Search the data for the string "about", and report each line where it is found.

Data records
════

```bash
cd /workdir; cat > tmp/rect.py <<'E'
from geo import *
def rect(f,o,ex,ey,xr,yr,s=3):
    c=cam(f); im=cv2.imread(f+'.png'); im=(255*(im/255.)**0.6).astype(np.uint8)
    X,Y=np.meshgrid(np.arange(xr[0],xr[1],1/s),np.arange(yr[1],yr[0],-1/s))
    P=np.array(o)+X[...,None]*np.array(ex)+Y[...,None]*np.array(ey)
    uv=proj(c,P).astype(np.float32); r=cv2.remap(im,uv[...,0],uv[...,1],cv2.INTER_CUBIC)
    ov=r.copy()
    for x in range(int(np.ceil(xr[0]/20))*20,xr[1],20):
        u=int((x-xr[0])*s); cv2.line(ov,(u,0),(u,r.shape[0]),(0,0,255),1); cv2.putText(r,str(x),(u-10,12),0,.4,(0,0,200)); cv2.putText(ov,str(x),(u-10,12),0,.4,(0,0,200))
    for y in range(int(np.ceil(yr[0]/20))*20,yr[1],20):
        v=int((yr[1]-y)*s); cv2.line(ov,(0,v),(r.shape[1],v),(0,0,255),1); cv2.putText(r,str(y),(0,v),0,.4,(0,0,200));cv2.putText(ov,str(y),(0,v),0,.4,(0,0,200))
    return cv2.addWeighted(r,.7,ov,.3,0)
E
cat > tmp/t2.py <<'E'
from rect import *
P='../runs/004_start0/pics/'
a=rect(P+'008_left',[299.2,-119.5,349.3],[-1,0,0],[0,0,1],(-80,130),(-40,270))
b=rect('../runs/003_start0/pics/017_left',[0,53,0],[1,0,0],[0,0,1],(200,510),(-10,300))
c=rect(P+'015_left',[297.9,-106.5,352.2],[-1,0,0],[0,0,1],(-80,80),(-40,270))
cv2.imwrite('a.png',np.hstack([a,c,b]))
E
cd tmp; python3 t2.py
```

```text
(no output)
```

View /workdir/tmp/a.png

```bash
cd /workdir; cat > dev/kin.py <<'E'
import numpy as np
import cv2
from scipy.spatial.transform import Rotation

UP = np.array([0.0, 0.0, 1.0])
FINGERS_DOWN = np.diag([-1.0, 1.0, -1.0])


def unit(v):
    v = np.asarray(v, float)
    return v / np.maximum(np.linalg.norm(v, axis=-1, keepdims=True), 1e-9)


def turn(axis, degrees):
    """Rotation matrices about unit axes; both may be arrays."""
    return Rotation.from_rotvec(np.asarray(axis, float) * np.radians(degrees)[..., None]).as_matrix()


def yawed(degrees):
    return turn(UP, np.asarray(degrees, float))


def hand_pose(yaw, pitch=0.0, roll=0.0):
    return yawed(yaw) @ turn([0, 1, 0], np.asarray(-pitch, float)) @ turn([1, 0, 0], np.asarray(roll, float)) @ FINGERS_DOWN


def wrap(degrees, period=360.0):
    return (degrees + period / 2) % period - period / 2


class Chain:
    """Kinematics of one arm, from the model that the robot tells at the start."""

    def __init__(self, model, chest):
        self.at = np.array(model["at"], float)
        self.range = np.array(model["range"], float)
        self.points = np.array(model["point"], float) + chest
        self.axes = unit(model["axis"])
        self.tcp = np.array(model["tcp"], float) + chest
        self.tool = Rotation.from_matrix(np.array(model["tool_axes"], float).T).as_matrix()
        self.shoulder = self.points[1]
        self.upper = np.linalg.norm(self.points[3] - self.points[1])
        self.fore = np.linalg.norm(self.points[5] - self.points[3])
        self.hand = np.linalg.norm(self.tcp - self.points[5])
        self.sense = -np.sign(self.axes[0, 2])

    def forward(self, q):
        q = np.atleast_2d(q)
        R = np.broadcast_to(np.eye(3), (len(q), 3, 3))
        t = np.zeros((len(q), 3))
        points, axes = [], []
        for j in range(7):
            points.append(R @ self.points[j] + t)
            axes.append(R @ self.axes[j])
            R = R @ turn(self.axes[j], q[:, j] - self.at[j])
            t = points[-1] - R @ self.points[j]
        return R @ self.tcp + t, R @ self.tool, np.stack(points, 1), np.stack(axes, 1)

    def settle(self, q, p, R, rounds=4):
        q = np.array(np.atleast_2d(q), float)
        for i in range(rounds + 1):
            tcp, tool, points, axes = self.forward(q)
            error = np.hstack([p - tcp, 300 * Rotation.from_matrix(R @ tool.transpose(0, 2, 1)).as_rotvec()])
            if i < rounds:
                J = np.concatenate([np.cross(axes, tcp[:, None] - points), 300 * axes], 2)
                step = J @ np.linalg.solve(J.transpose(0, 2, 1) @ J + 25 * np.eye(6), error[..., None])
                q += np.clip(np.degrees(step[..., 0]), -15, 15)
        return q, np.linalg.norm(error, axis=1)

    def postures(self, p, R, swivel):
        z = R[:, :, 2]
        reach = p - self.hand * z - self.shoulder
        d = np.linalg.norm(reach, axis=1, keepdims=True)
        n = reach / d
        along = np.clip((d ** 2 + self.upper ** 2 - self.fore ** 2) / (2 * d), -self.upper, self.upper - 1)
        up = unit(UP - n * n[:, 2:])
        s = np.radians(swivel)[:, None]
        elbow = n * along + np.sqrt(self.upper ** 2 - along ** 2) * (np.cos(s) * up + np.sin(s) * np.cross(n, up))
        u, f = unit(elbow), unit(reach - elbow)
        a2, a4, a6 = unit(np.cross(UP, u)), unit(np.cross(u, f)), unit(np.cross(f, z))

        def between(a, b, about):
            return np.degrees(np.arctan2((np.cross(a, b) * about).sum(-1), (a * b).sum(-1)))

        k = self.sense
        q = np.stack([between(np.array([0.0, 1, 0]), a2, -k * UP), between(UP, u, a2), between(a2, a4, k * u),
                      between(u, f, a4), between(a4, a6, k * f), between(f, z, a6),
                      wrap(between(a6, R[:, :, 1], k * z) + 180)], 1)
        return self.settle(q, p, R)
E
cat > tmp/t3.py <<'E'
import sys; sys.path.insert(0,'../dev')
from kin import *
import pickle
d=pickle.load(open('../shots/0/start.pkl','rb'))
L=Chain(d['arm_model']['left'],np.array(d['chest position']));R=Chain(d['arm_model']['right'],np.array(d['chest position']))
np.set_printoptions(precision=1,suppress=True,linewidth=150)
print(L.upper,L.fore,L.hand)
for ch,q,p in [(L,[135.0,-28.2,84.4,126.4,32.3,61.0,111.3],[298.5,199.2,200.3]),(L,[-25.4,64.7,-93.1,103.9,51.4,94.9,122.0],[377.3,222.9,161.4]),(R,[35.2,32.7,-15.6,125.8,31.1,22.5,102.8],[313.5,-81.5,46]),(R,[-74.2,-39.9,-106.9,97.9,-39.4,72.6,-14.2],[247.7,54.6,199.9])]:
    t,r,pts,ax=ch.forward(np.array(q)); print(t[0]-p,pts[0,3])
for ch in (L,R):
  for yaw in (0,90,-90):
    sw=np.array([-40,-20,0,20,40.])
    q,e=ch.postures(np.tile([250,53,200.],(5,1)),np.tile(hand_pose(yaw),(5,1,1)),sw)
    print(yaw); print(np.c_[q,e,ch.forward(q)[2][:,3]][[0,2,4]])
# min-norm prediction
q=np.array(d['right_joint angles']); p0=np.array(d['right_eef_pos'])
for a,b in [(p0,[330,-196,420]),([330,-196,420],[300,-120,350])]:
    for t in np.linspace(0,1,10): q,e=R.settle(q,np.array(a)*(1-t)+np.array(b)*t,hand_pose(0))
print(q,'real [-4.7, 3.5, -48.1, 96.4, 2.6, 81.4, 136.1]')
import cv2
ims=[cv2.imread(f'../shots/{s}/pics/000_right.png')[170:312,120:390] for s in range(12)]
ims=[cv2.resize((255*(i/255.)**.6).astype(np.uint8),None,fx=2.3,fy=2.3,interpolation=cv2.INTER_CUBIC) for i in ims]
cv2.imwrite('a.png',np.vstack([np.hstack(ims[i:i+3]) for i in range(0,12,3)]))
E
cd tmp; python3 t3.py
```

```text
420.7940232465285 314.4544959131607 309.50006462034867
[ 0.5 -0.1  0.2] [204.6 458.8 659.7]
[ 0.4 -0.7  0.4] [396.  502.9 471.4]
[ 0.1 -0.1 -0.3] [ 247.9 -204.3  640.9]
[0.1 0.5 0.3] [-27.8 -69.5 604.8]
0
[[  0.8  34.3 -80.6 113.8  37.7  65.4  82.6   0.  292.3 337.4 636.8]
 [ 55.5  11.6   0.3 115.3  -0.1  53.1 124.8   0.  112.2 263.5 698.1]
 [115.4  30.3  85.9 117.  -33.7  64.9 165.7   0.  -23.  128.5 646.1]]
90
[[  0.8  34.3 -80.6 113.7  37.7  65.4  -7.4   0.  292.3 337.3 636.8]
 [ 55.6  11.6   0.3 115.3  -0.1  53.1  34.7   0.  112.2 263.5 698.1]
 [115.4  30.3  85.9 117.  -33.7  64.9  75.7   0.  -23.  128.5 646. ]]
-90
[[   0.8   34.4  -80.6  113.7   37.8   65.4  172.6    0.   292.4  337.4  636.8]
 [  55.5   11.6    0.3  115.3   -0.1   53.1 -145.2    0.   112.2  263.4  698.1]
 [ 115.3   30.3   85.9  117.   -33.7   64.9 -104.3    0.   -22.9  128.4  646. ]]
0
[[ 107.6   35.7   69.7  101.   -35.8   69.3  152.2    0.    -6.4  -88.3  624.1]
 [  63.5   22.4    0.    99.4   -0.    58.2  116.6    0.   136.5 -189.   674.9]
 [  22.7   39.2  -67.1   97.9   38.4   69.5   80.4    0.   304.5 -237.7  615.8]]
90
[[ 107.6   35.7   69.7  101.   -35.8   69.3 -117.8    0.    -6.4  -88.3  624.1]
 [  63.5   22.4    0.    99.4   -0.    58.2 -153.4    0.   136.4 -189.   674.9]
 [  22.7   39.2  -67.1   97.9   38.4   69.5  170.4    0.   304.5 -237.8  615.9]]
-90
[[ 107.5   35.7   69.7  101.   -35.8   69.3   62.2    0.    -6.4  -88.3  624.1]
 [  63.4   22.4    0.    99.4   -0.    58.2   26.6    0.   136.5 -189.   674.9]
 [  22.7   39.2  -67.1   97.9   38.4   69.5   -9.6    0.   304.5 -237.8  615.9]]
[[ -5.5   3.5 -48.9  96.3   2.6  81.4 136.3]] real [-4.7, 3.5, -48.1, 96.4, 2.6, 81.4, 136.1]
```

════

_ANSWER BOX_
    """Rotation matrices about unit axes; both may be arrays."""
        def between(a, b, about):
            return np.degrees(np.arctan2((np.cross(a, b) * about).sum(-1), (a * b).sum(-1)))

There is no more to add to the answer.